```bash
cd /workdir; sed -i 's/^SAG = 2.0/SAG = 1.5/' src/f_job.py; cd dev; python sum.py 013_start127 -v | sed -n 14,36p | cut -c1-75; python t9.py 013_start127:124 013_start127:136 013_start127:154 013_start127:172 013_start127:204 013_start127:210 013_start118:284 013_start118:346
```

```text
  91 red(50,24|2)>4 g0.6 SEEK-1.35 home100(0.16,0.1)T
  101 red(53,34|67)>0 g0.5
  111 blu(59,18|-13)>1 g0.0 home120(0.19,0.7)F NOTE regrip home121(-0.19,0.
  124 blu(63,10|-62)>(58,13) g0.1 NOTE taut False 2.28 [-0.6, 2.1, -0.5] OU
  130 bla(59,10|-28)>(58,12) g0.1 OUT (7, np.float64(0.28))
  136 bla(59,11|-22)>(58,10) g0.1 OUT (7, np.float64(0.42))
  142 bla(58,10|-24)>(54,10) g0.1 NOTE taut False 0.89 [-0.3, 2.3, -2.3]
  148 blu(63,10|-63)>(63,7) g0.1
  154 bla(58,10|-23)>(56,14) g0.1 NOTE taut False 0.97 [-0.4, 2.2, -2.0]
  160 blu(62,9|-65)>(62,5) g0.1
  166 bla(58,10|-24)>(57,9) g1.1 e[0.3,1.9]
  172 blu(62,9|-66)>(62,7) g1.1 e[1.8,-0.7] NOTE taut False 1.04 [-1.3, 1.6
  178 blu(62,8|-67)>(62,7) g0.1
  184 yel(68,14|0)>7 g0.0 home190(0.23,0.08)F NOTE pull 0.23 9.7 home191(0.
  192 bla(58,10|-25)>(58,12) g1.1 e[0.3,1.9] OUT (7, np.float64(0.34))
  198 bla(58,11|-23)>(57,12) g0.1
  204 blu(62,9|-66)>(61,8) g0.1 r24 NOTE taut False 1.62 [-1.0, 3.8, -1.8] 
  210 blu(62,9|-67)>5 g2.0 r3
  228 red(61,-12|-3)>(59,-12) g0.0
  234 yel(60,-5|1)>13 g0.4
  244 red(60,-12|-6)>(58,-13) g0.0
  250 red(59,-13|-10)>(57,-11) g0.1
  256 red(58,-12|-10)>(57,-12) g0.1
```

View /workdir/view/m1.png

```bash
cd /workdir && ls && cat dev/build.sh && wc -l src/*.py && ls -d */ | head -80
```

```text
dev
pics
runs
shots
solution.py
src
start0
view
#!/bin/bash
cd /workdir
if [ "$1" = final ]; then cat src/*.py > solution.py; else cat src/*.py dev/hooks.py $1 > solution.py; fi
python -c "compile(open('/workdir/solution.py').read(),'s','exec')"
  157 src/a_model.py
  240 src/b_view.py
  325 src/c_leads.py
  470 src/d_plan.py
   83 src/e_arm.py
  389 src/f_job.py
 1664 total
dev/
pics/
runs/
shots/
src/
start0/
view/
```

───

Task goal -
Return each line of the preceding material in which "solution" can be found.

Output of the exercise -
solution.py
if [ "$1" = final ]; then cat src/*.py > solution.py; else cat src/*.py dev/hooks.py $1 > solution.py; fi
python -c "compile(open('/workdir/solution.py').read(),'s','exec')"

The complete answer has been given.